JR東日本が約7000台のiPad miniを導入――全乗務員が対象
東日本旅客鉄道は、運転士、車掌など全乗務員を対象にiPad miniを導入する。2013年度中に約7000台を導入し、輸送および顧客サービスの質向上を目指す。
東日本旅客鉄道は5月13日、全乗務員(運転士、車掌)に「iPad mini」を導入すると発表した。導入数は約7000台で、2013年度中に首都圏から順次導入していく。

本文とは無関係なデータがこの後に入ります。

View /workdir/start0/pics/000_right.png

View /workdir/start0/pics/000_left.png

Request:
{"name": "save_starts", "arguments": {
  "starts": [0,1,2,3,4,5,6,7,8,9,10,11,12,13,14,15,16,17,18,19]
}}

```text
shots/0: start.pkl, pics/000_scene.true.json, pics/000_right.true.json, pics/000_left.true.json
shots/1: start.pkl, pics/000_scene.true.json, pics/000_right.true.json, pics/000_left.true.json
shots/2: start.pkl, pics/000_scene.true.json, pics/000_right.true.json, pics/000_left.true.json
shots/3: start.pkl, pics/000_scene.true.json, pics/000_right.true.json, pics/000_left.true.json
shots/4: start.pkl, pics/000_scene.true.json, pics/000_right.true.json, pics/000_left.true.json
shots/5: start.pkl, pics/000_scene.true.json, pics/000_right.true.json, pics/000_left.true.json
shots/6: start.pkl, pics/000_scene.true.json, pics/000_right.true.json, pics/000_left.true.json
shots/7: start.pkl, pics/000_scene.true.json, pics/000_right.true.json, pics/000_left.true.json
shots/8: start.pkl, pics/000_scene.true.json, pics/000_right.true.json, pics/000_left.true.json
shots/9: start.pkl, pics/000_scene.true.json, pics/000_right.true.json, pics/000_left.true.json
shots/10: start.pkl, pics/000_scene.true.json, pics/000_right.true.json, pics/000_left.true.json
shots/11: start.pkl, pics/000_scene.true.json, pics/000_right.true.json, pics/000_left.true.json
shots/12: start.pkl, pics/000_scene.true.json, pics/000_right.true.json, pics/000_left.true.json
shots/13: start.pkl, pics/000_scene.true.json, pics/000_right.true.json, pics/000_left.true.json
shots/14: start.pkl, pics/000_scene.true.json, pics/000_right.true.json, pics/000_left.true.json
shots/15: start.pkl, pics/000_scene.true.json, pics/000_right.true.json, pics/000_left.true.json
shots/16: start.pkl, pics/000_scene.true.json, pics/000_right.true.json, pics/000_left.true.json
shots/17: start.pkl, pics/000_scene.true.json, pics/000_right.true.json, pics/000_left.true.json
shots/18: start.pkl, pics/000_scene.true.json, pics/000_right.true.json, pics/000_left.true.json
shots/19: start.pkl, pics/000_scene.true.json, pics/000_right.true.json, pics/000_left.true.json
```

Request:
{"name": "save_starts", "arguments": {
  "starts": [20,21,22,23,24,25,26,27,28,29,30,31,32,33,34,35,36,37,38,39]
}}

同社ではこれまで、首都圏の主要駅や地方の乗換拠点駅などにタブレット端末85台を利用し、試行を実施、良好な結果を得てきたという。今回はその取り組みをさらに拡大したもの。全乗務員がiPad miniを持つことで、(1)輸送障害時の迅速な対応、(2)案内などのサービス向上、(3)マニュアル類の電子化などを図る。
活用例1:輸送障害発生時の連絡を迅速化
輸送障害発生時などで乗務員が通常とは別の列車を担当することになった場合、現状はFAXでやりとりを行っている。しかし届いた紙面を手渡しする作業の煩雑さや、各乗務員の場所を確認する困難、FAXの設置場所に制約があるなどの課題があった。iPad miniを導入することで、各乗務員に直接、列車のダイヤなど運転に必要なデータを送信でき、場所に依存せず連絡の回数を減られるなどの効果が期待できる。
活用例2:顧客サービスの向上
現在は音声のみで得ている運行状況などの情報を、iPad miniを導入することでWebサイトから迅速に入手できる。情報源を素早くビジュアル化した状態で入手することで、車内外での案内、サービスの品質向上を目指す。
活用例3:マニュアル類の電子化
多くのマニュアル類を電子化して携帯、閲覧する機会を増やすことで、輸送障害時における対応能力向上や知識、技能の維持向上に役立てる。例えば現状は2キロ以上の携行書類を使って案内しているところを、iPad miniに置き換えることで大幅な重量削減になる。また書類を電子化する効果として、情報の更新や管理作業が容易化できる。
今後は、さらに輸送障害発生時やサービス向上に活用可能なコンテンツ、アプリケーションを追加していく方針としている。